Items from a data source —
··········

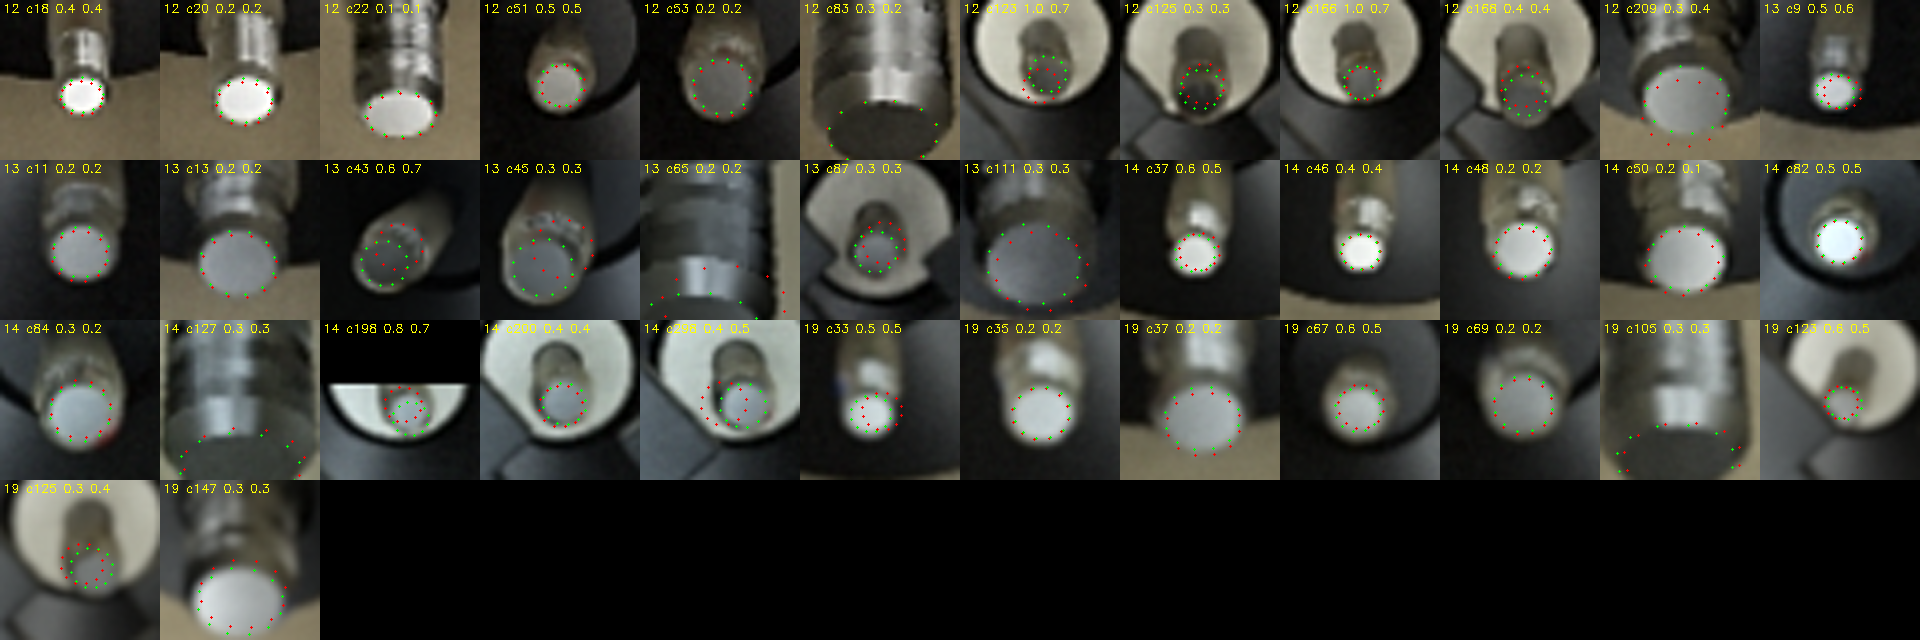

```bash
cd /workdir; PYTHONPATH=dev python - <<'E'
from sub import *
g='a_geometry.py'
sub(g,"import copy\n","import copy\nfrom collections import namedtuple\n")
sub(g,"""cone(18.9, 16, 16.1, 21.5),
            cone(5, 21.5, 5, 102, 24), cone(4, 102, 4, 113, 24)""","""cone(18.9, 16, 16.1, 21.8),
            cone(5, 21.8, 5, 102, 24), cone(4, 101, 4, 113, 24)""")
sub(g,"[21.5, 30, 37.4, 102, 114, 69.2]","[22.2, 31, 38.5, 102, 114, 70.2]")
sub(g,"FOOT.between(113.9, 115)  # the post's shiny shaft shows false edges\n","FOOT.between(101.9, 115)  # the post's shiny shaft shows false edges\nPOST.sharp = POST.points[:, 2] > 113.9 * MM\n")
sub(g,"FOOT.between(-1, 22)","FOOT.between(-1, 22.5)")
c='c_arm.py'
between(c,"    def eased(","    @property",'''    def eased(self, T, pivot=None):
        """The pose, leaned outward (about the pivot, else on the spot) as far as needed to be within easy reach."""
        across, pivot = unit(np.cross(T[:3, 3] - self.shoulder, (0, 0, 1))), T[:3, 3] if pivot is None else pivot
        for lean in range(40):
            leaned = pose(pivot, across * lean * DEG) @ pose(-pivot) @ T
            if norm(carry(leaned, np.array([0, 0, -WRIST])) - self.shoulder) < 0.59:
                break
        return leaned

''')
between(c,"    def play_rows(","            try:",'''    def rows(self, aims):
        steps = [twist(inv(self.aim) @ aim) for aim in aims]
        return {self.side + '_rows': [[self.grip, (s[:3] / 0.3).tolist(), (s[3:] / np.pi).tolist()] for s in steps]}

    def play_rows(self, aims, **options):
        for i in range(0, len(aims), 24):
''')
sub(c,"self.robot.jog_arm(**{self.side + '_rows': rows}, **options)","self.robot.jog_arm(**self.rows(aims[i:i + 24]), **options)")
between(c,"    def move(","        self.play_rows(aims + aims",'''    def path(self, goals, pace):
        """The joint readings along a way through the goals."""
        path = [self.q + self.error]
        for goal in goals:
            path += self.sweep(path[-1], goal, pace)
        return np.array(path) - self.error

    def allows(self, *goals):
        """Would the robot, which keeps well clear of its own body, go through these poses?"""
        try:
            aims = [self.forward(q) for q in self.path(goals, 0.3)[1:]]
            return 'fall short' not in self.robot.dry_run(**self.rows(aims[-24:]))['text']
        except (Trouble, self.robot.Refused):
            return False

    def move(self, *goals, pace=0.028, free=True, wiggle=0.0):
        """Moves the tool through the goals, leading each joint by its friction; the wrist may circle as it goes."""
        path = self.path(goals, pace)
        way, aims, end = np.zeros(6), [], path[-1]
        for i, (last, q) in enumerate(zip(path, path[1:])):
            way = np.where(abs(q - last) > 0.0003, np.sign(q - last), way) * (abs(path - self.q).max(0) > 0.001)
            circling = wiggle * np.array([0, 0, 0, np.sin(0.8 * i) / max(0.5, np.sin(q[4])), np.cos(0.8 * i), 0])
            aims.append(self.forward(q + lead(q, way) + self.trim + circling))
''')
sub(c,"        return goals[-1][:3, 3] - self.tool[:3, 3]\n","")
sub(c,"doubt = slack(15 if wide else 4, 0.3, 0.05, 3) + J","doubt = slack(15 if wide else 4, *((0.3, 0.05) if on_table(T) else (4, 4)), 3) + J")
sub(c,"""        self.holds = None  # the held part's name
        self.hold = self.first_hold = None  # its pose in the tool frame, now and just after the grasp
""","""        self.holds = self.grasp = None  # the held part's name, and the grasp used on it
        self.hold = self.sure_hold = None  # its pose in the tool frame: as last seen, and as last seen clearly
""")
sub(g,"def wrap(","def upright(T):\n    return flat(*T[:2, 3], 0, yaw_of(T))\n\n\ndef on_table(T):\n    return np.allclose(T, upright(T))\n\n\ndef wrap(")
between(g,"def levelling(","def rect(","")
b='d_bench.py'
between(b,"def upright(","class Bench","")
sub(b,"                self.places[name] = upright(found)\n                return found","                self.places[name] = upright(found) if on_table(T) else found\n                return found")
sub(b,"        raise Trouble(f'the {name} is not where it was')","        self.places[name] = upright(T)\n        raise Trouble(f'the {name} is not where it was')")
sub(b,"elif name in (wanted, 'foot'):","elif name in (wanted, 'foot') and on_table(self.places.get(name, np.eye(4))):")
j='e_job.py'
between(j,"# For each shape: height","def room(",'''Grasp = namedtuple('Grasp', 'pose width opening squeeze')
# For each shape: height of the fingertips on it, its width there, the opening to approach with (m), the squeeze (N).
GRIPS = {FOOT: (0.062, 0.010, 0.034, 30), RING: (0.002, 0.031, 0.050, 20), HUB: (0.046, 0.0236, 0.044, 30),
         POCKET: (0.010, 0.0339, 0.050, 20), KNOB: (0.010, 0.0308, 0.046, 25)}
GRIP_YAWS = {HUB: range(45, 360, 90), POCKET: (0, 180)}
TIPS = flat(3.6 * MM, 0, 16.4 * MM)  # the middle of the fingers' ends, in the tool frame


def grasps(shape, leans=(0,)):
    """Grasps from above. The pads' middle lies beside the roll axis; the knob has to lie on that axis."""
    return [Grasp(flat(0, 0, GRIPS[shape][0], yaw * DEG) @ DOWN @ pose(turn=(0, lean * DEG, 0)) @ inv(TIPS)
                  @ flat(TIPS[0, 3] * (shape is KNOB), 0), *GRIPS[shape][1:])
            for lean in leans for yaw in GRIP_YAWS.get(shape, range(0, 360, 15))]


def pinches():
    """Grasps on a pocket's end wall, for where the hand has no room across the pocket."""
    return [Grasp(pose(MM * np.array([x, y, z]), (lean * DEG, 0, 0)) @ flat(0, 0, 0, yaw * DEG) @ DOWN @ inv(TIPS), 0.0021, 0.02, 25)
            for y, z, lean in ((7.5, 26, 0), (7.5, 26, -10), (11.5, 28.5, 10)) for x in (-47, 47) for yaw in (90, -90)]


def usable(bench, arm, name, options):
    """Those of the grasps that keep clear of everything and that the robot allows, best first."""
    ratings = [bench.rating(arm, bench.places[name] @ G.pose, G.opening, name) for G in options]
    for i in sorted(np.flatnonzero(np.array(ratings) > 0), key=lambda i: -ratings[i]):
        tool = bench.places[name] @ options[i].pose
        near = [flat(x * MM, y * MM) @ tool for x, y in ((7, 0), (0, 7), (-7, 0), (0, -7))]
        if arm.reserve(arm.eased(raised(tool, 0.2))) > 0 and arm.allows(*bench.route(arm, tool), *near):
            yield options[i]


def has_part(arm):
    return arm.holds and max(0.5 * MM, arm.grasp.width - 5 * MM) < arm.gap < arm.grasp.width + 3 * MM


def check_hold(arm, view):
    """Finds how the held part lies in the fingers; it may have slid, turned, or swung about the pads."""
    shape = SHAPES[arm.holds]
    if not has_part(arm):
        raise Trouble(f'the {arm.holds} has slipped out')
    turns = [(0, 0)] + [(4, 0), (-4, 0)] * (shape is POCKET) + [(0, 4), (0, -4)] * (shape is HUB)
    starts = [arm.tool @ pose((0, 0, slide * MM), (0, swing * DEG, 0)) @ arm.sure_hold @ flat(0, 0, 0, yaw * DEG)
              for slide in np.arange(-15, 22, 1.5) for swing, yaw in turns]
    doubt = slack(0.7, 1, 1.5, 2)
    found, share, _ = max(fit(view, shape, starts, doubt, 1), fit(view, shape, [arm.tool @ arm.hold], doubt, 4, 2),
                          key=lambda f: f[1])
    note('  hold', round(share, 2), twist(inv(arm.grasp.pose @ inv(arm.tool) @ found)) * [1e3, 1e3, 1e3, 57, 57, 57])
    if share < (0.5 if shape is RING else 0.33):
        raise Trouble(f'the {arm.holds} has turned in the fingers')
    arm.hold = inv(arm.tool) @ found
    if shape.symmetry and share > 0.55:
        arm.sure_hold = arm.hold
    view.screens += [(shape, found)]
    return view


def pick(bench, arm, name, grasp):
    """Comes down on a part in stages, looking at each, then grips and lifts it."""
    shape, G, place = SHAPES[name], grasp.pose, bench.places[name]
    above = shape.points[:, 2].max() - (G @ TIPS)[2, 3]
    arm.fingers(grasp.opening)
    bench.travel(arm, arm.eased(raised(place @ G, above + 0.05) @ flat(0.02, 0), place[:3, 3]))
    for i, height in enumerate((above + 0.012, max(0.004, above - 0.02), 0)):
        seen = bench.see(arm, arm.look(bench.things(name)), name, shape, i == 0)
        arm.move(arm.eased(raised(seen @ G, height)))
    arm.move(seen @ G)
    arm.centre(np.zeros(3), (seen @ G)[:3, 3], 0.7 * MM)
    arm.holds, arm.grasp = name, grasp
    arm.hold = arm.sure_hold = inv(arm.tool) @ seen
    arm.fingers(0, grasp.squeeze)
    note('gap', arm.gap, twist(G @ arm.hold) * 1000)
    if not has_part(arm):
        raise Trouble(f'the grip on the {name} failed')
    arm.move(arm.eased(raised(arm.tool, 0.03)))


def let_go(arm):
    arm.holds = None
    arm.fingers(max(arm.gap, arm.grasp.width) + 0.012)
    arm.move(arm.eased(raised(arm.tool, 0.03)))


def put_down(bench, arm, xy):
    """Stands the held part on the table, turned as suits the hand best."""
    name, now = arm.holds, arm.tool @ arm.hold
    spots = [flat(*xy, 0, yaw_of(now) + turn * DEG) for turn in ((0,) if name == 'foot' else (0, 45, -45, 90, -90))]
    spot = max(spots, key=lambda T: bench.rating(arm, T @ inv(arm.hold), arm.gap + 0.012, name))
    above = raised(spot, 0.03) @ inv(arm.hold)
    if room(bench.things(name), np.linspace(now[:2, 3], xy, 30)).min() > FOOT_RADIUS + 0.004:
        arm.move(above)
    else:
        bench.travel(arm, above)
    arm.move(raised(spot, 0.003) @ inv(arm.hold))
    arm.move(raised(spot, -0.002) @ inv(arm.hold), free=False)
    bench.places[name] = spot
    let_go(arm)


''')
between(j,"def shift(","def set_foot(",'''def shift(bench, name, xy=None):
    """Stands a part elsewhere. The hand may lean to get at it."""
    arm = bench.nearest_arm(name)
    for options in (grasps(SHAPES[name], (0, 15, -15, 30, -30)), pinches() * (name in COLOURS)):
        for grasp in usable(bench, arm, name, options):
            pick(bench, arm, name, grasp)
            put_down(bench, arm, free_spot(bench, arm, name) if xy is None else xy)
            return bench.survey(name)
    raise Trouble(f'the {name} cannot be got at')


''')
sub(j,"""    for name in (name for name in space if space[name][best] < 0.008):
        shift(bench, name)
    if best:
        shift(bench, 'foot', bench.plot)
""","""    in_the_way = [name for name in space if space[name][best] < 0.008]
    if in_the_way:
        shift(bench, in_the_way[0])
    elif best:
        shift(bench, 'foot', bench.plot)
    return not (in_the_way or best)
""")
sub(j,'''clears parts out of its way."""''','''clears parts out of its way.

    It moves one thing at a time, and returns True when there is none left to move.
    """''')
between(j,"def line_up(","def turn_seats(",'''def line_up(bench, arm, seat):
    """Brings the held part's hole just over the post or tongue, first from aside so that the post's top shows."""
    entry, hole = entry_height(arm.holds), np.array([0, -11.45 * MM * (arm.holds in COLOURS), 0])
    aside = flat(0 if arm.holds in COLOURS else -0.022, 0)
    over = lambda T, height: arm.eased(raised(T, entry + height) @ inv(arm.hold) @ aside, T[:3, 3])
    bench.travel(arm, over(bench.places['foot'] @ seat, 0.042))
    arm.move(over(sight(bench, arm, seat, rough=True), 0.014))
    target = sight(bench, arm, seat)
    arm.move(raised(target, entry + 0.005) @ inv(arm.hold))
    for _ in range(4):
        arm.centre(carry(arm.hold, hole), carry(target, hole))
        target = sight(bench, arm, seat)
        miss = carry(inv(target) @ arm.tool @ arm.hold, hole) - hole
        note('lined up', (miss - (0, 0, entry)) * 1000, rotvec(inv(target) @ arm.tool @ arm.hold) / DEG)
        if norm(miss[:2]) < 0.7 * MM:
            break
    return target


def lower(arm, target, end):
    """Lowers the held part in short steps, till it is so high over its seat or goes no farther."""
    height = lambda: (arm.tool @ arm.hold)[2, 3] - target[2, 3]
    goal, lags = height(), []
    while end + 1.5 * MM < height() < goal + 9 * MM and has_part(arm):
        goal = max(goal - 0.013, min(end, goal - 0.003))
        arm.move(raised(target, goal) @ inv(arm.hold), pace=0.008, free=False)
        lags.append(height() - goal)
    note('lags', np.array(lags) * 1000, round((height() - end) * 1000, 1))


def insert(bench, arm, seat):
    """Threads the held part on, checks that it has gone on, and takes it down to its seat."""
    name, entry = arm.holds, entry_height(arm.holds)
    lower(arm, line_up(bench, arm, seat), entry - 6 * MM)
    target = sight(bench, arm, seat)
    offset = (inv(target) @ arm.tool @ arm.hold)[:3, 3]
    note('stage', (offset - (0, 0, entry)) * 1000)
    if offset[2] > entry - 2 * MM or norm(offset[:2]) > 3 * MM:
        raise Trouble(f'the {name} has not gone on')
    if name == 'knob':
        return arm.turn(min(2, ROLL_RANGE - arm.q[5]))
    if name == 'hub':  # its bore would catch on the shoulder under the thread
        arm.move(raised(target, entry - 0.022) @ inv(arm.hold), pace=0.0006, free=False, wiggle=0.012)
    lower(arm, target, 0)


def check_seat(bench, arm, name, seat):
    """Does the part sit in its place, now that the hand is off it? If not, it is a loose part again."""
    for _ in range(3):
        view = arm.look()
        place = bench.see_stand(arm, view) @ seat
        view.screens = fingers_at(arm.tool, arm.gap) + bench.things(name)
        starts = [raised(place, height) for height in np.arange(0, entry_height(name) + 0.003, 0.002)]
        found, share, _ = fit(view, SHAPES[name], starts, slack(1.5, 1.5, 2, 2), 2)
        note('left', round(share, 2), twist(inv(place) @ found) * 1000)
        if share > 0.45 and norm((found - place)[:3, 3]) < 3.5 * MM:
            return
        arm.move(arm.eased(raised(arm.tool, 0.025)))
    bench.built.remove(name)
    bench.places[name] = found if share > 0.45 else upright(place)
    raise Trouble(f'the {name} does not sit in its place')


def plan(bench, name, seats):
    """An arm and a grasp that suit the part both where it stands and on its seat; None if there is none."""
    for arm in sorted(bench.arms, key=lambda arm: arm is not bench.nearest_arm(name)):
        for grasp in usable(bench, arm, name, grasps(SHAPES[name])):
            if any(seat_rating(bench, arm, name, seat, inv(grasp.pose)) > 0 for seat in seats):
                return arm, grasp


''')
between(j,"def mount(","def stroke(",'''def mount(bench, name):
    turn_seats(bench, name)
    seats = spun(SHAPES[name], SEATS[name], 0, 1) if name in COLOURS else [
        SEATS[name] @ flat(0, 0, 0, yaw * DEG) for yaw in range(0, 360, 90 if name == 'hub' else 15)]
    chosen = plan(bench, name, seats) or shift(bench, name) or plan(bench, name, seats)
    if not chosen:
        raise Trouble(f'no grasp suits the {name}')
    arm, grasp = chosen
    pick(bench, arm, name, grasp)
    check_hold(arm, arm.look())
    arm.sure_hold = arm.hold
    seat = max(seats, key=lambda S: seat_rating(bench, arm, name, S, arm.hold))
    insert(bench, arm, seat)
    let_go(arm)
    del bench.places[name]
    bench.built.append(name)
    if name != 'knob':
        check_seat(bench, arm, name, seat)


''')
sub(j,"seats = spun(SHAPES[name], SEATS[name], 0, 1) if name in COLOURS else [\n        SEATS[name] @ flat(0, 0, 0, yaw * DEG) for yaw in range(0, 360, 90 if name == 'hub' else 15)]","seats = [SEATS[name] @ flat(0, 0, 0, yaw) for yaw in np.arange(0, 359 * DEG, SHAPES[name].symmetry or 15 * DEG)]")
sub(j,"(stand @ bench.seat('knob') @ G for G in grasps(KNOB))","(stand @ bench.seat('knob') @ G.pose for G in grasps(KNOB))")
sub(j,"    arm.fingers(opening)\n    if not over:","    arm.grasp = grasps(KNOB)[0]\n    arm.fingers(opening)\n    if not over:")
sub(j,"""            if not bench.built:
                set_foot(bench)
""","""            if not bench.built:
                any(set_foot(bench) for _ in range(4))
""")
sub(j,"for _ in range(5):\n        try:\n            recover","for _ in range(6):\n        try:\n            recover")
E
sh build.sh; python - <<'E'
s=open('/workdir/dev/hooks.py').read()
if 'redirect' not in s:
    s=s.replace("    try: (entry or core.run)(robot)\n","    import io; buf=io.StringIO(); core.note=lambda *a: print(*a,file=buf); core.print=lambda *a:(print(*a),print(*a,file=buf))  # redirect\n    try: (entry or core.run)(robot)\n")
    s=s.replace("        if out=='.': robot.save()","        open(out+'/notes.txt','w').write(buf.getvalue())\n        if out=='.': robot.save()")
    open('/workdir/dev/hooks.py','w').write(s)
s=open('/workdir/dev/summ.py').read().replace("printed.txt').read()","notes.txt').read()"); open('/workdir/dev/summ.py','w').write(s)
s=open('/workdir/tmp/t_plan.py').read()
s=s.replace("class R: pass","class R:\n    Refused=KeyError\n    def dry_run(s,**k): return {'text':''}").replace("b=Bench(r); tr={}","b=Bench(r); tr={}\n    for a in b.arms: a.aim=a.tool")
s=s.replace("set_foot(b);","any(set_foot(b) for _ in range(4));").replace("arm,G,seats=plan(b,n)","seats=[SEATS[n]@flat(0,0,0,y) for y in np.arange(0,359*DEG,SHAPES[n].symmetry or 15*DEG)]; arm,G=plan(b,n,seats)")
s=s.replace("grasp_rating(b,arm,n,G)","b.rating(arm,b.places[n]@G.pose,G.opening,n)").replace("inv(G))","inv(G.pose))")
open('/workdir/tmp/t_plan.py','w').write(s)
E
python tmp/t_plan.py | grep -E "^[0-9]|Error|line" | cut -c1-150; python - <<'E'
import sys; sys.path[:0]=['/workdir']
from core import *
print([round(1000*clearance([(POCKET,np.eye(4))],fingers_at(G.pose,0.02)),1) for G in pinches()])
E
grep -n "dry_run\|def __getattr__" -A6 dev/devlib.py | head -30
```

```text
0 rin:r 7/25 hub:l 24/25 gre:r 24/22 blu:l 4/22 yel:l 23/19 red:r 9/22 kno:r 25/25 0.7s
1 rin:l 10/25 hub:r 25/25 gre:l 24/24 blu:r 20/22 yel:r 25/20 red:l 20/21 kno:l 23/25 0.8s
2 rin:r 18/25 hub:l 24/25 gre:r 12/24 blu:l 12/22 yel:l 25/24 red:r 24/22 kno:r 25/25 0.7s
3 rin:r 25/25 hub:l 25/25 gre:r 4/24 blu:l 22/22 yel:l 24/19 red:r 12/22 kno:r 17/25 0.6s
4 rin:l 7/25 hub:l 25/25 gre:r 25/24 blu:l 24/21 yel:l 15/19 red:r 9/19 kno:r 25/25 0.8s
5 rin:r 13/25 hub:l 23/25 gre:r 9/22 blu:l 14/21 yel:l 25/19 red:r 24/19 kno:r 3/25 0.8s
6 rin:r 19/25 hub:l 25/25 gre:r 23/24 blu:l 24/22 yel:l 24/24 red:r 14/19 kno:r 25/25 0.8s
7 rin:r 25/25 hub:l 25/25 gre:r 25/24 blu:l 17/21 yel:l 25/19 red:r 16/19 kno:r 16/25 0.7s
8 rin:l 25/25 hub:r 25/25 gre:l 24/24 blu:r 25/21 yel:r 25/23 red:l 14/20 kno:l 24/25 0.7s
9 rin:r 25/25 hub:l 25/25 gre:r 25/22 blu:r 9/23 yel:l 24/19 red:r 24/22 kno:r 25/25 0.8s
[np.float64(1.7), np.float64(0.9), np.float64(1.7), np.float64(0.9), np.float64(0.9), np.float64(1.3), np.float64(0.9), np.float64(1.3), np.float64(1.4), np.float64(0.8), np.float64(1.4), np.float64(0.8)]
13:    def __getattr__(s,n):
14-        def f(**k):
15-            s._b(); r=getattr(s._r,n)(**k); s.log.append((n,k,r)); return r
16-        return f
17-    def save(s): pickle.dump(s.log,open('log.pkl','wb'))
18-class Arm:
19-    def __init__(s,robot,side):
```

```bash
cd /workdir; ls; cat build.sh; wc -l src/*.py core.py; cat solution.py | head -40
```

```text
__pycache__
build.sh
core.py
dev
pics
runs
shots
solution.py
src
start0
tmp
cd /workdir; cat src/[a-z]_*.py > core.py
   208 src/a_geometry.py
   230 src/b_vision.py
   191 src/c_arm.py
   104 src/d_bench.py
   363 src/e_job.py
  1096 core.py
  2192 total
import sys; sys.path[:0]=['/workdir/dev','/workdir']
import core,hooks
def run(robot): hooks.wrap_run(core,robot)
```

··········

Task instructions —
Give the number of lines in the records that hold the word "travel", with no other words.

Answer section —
3